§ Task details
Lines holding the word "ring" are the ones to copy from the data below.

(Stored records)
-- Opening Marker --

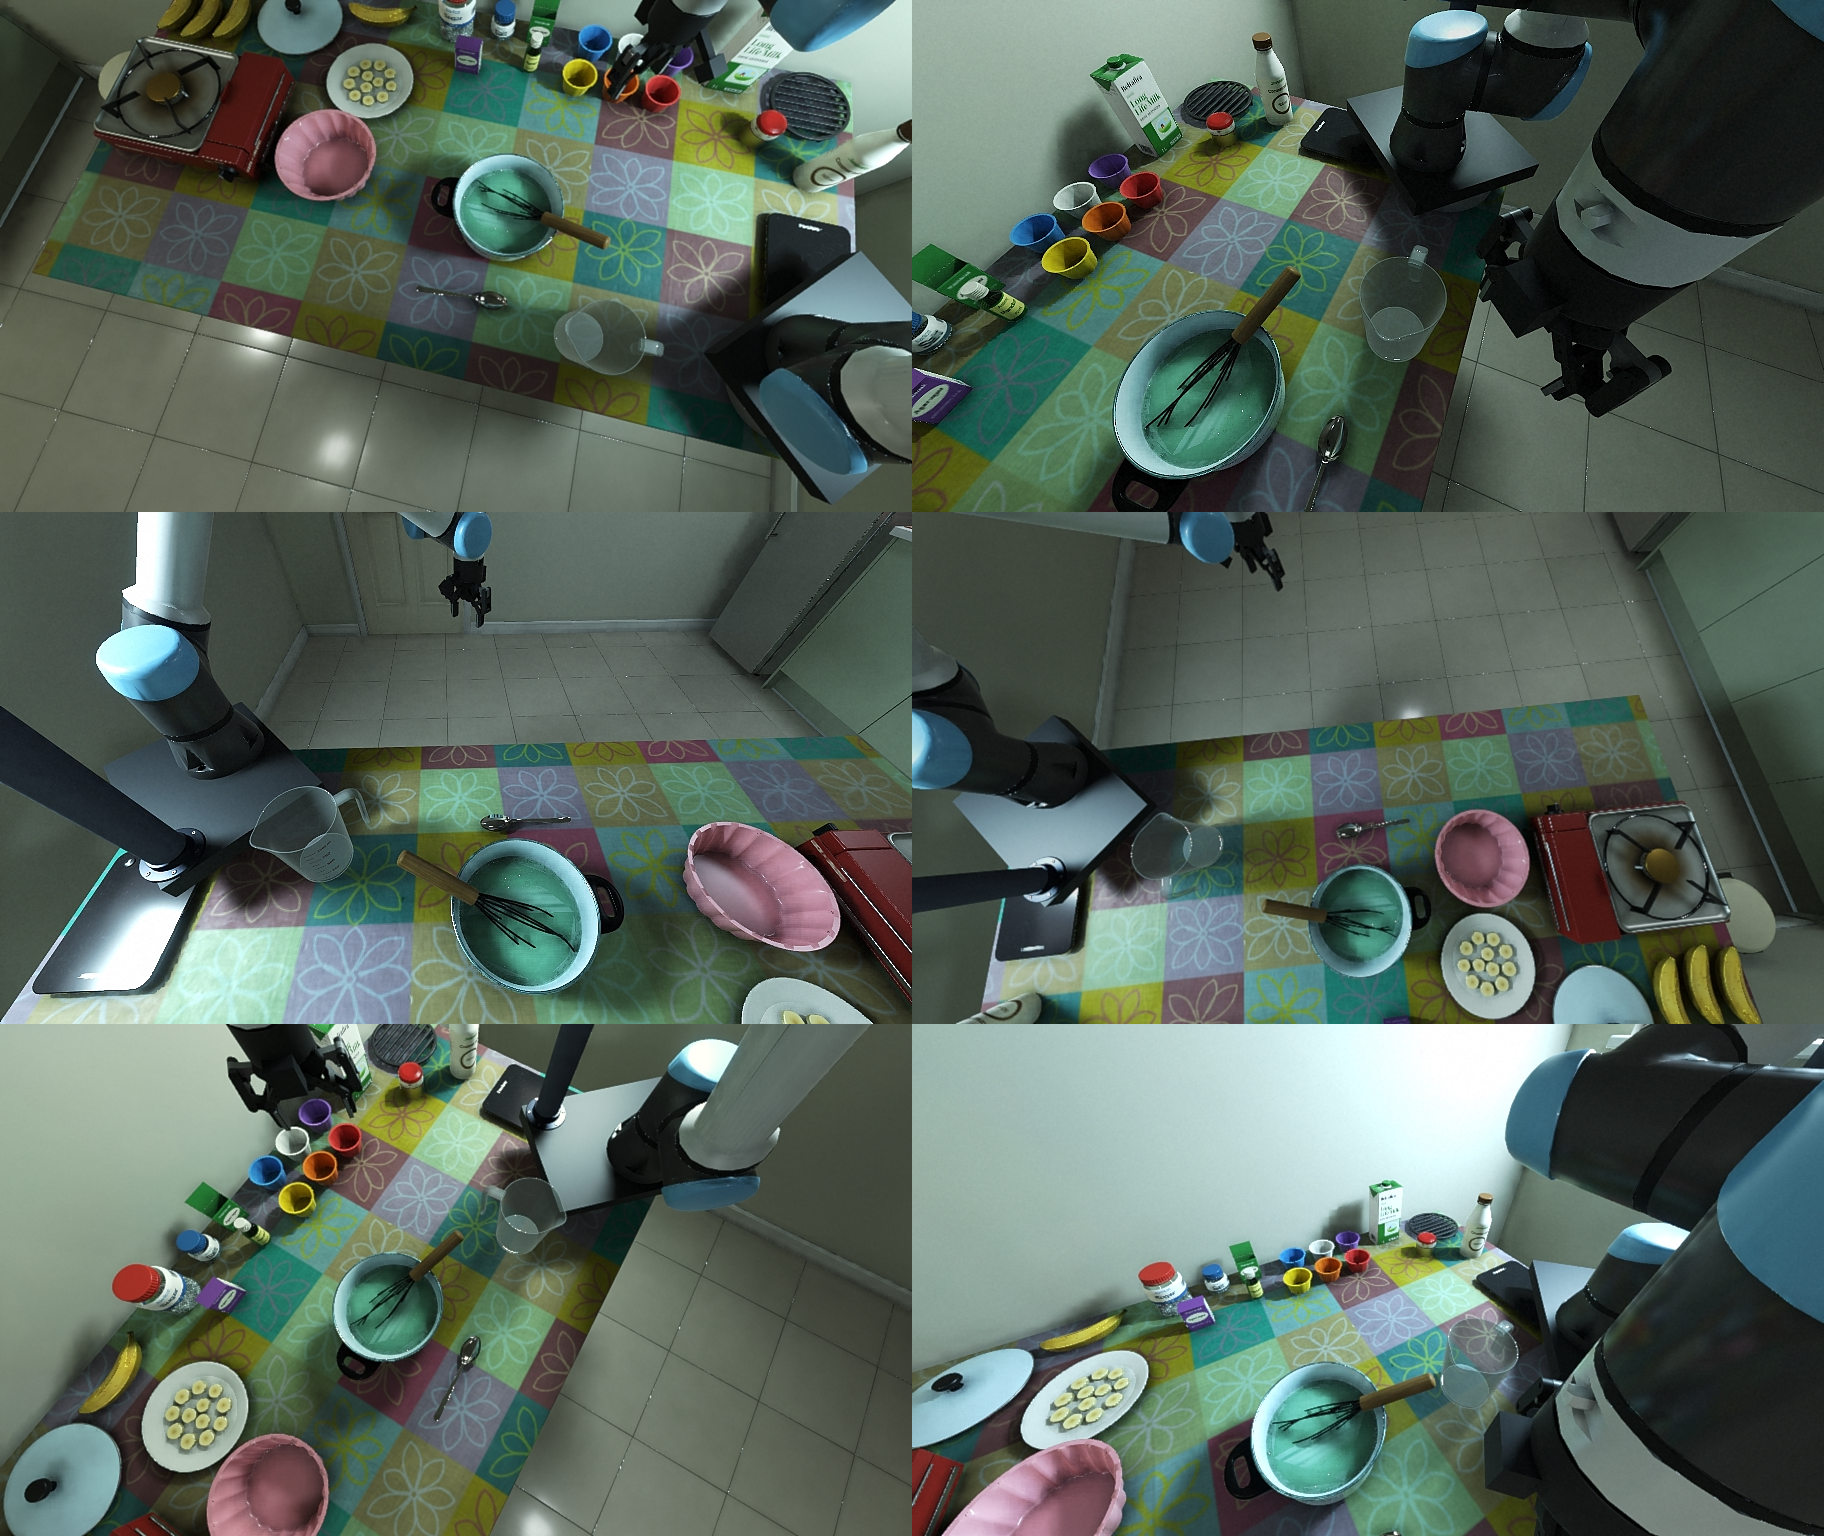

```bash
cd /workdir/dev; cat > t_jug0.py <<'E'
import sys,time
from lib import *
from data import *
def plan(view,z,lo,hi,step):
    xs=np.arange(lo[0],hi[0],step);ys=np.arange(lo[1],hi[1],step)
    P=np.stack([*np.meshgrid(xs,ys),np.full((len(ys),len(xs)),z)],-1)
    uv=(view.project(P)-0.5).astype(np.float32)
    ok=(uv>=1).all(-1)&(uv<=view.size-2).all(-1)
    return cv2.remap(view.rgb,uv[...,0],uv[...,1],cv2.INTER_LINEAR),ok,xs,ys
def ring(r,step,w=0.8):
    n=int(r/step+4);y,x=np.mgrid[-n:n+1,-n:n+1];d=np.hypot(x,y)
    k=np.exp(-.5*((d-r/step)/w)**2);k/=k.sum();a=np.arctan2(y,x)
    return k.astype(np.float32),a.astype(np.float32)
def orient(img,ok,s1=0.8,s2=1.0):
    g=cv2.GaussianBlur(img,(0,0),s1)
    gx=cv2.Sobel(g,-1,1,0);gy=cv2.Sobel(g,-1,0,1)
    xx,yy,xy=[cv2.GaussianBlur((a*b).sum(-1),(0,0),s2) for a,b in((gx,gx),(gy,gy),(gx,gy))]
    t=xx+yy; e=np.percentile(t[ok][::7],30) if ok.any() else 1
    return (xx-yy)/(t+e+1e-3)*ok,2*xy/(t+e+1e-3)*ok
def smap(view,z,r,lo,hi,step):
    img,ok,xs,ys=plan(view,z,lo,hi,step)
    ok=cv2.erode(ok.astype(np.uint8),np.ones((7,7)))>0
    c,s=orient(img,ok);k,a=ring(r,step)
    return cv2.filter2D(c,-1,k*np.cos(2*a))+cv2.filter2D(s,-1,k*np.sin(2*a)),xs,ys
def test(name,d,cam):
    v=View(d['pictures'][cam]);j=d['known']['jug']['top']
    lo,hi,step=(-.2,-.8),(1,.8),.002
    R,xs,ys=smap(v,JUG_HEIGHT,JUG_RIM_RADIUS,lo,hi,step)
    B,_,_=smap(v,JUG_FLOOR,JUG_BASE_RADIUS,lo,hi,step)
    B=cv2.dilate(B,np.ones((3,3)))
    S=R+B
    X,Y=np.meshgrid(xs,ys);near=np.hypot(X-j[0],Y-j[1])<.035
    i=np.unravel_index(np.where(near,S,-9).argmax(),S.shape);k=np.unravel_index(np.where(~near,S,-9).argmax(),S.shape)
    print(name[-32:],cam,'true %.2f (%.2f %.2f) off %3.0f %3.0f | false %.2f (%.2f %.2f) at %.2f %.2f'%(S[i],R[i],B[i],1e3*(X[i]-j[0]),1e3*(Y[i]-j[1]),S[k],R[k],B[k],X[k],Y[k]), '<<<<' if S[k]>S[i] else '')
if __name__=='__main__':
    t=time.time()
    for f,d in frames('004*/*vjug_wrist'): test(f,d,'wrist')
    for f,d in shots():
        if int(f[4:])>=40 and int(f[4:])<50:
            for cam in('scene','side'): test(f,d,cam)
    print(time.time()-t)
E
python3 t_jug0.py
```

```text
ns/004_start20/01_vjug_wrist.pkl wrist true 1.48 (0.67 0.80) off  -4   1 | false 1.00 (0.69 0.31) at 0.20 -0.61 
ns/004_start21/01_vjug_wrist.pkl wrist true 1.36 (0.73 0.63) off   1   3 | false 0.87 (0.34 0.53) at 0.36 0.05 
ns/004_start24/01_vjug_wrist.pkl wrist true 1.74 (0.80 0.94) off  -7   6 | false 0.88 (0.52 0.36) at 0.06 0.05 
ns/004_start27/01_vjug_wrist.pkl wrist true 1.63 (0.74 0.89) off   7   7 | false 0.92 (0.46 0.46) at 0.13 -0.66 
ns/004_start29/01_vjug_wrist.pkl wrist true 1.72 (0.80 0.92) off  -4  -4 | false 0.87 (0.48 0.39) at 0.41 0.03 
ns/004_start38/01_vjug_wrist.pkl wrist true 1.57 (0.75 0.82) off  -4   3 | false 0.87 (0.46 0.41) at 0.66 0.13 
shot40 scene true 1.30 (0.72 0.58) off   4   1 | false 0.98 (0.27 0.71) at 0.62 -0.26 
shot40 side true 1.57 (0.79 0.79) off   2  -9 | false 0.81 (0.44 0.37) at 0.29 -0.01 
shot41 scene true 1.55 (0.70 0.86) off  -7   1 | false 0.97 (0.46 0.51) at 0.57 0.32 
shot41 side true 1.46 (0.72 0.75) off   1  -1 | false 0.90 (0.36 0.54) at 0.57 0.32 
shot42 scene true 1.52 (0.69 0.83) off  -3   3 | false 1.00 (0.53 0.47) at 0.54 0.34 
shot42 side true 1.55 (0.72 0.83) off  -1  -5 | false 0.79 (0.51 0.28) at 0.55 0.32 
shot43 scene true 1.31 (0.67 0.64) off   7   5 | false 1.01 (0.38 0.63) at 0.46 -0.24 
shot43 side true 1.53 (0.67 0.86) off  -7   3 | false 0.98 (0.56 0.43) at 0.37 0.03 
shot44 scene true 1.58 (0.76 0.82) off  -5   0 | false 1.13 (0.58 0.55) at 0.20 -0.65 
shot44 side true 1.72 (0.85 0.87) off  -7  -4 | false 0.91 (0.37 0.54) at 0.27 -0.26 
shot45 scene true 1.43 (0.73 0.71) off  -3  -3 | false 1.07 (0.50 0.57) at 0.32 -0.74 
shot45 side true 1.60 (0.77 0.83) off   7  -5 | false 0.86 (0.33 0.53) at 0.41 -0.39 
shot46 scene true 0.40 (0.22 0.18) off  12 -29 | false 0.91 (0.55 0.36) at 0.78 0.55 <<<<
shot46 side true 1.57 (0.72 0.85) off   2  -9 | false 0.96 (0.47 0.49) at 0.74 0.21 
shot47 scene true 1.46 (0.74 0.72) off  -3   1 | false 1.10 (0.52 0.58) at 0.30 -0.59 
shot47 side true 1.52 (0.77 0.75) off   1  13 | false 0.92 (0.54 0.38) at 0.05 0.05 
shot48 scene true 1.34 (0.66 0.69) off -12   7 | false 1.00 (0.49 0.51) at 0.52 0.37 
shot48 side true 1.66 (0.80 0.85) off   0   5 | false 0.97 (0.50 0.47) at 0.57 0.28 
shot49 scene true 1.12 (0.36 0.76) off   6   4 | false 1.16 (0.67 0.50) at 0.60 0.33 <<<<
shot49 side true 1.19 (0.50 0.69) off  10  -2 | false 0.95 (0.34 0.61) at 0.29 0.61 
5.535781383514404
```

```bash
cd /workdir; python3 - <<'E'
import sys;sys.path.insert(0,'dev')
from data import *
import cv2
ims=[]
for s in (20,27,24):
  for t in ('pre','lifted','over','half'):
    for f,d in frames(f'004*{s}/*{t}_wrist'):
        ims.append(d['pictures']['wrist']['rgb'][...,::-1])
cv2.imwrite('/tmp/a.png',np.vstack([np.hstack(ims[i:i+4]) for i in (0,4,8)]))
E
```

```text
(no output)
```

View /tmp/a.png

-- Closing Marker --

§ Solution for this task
def ring(r,step,w=0.8):
    c,s=orient(img,ok);k,a=ring(r,step)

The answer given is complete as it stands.